Im Fußball-Podcast "Zweierkette" wurde Krankl nun auf den Grund seiner Abneigung gegenüber Rangnick angesprochen: "Weil er ein arroganter Mensch ist und weil er den Fußball glaubt erfunden zu haben. Und weil ich von anderen, verschiedenen Menschen gehört habe, dass er unglaublich arrogant ist. Das mag ich nicht", so der 69-jährige über den deutschen "Fußballdoktor".
"Ich kenne ihn nicht persönlich und ich möchte ihn auch nicht kennenlernen. Aber alles, was er trainieren lässt, war schon lange vor ihm da. Er hat bei Salzburg seinen Teil beigetragen, aber den Fußball neu erfunden hat er nicht."
"Cristiano Ronaldo hat auch gesagt, dass Rangnick kein Trainer sei [sondern vielmehr Sportdirektor]. Ich weiß nicht, was das bedeuten soll", setzt der "Sky"-Experte fort und spielt damit auf das kurze Intermezzo des Deutschen bei Manchester United an.
Zu wenig Individualität?
Auch von den neueren Entwicklungen des Fußballs zeigt sich Krankl nicht vollends überzeugt und bemängelt, dass nur mehr "Maschinen herangezüchtet werden".
"Heutzutage können ja keine zehn Spieler auf der Welt mehr dribbeln, maximal ein Messi und ein paar andere vielleicht.
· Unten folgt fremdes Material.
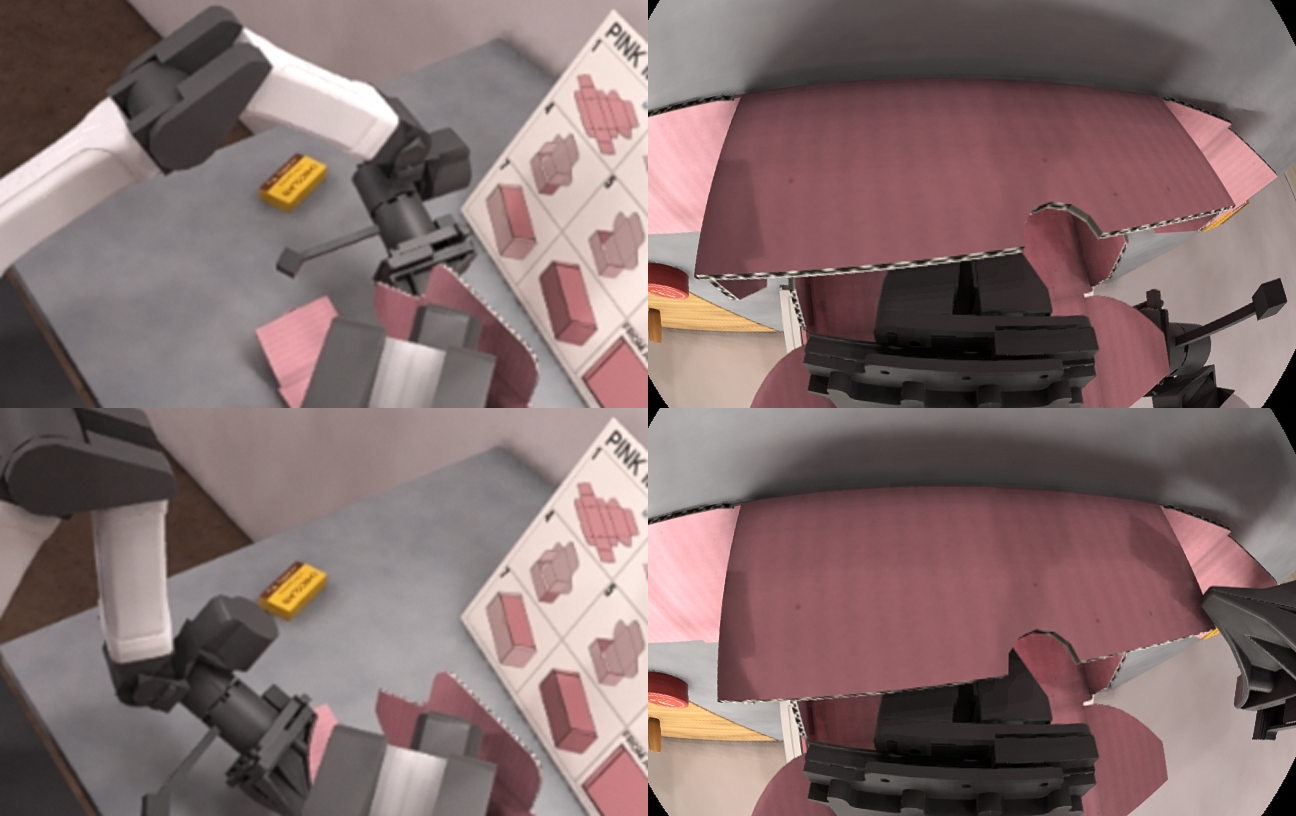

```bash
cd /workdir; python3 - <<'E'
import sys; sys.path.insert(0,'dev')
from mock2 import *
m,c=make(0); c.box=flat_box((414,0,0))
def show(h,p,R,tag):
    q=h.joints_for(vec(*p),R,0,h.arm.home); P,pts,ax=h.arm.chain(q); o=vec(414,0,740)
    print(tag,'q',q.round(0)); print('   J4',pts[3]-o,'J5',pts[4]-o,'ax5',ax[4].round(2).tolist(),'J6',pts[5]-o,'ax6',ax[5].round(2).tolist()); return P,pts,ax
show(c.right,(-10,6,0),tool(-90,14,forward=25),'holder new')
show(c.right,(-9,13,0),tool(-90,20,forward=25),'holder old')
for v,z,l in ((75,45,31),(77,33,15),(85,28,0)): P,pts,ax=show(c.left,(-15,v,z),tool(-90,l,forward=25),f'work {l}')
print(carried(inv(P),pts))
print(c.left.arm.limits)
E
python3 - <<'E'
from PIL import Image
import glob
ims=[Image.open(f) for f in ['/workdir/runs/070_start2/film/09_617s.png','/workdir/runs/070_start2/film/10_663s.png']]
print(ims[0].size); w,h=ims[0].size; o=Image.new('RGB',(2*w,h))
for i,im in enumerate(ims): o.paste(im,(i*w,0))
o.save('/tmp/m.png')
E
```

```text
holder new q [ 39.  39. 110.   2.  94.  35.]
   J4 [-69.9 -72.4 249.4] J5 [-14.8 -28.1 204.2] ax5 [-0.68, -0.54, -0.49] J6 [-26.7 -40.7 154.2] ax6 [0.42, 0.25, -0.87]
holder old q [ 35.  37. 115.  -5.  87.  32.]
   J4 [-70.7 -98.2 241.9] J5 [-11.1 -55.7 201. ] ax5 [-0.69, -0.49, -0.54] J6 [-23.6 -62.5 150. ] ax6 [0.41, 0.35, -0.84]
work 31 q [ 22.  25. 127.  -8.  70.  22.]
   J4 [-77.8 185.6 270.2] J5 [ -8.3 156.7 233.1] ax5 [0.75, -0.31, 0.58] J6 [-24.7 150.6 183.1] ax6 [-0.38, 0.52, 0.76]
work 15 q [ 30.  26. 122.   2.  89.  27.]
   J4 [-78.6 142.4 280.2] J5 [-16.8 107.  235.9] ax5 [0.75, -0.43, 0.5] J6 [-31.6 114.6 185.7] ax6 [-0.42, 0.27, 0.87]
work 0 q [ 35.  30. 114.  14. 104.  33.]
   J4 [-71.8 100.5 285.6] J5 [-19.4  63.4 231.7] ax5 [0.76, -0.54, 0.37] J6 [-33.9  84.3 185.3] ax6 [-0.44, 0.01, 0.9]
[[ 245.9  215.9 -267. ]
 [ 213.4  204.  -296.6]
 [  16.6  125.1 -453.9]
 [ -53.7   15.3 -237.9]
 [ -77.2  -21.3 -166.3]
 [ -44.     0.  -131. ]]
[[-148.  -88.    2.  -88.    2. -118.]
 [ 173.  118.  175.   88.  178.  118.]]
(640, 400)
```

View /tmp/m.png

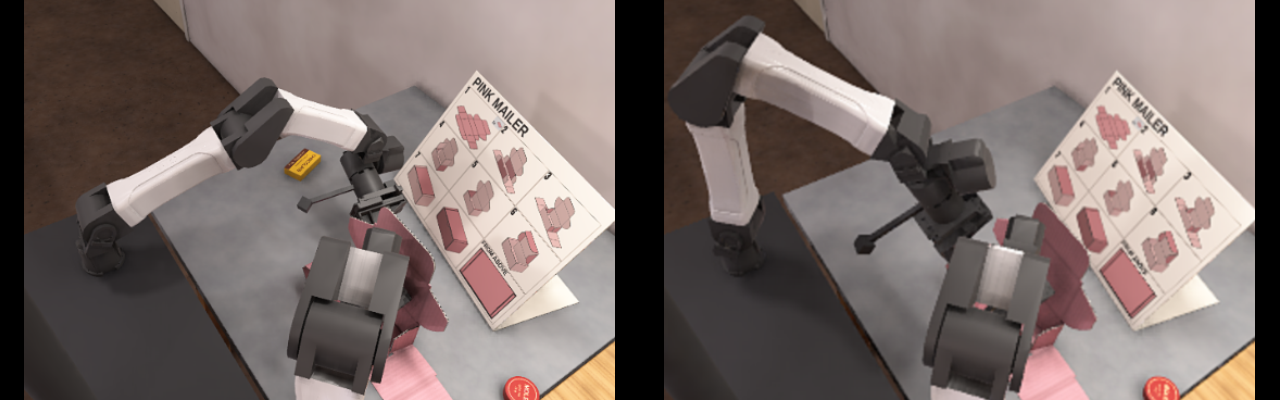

In Österreich kann keiner dribbeln, die spielen alle nur mehr quer", sieht der ehemalige ÖFB-Teamchef die stark an Bedeutung gewinnenden Akademien mit einer großen Portion Skepsis.
Er selbst habe nur einen Park benötigt, auch das habe ihn zu dem Fußballer geformt, der er geworden sei.